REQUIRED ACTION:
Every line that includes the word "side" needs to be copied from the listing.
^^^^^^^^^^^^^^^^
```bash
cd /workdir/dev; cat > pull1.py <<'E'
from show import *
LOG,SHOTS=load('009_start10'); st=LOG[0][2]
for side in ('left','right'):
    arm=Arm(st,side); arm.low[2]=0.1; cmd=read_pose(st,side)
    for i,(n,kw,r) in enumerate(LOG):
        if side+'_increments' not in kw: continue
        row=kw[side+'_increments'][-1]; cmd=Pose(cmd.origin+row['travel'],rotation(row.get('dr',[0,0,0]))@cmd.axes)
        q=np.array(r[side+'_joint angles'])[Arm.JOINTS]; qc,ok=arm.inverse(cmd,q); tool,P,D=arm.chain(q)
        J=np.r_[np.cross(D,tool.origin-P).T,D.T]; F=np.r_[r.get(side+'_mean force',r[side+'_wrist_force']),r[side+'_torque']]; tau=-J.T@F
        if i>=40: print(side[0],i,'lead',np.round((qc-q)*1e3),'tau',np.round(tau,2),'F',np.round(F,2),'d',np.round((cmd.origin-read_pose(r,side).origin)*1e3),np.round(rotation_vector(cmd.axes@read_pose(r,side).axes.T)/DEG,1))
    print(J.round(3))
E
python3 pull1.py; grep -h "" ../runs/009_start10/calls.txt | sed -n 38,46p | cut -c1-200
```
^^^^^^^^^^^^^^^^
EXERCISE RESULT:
for side in ('left','right'):
    arm=Arm(st,side); arm.low[2]=0.1; cmd=read_pose(st,side)
        if side+'_increments' not in kw: continue
        row=kw[side+'_increments'][-1]; cmd=Pose(cmd.origin+row['travel'],rotation(row.get('dr',[0,0,0]))@cmd.axes)
        q=np.array(r[side+'_joint angles'])[Arm.JOINTS]; qc,ok=arm.inverse(cmd,q); tool,P,D=arm.chain(q)
        J=np.r_[np.cross(D,tool.origin-P).T,D.T]; F=np.r_[r.get(side+'_mean force',r[side+'_wrist_force']),r[side+'_torque']]; tau=-J.T@F
        if i>=40: print(side[0],i,'lead',np.round((qc-q)*1e3),'tau',np.round(tau,2),'F',np.round(F,2),'d',np.round((cmd.origin-read_pose(r,side).origin)*1e3),np.round(rotation_vector(cmd.axes@read_pose(r,side).axes.T)/DEG,1))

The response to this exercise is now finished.